I mentioned “terroir” in my last post. I’m sorry for repeating something just mentioned, but since it is not a common expression outside of wine circles let me reiterate. “Terroir” is described by Wikipedia as “a way of describing the unique aspects of a place that influences and shapes the wine made from it”. These “aspects” could include soil, weather, altitude, etc…
I bring up terroir again as it is a buzz word within the wine world. It is also a word that I am CERTAIN has great relevance when it comes to Israeli wines.
I believe that when not manipulated too much Israeli wines are an incredible combination of new world and old world. They possess earthy old world qualities in addition to fruity new world qualities.

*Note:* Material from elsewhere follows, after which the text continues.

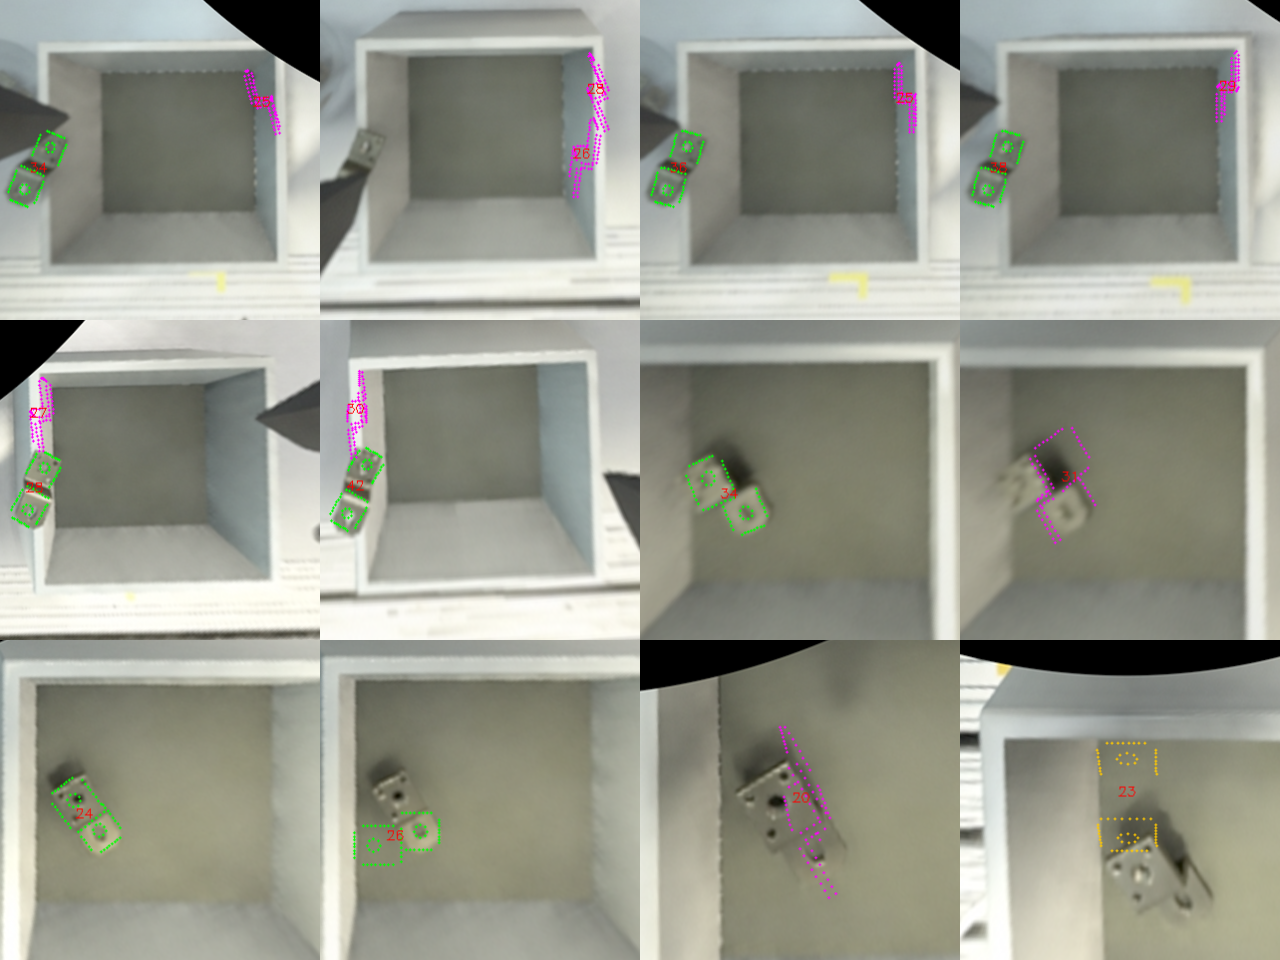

And I think this is one of the amazing things about many Israeli wines and an important factor in making them so special.
Back to “terroir” though, I believe the concept of terroir is important to Israeli wines given that they possess sumptuously unique herbal qualities. I have heard spices such as Thyme, Sage, Rosemary and sometimes even Mint used to describe Israeli wines. I have also heard some describe (what I believe to be) this same herbally component as green olive. I mention these unique and interesting descriptors before mentioning why I think recognizing these flavors and aromas is so important.
I have been pounding the pavement of Manhattan selling Israeli wines the past few months and there have been a few people whose palates I respect who have described some of the Israeli wines I tasted with them as having a “green” quality. This descriptor is not a positive one. Sure some people like it (and they are certainly NOT wrong) but it indicates a wine that is either bitter, under-ripe (something that used to be very common with French and other cool climate wines) or simply overly herbaceous rather than fruity. This “green” profile often occurs as a result of wines made from young, immature vines. Or it may be a wine that has been pressed too much and bitterness is extracted from seeds and skins and have overpowered the fruit of the wine.
Some well regarded wine critics have recently called many Israeli wines “green” (while at the same time praising the wines??). And while I appreciate (and at times am envious of) their work, in general we all know how I feel about critics. They certainly serve a purpose, but their influence has become too powerful (shame on us lay-wine-people).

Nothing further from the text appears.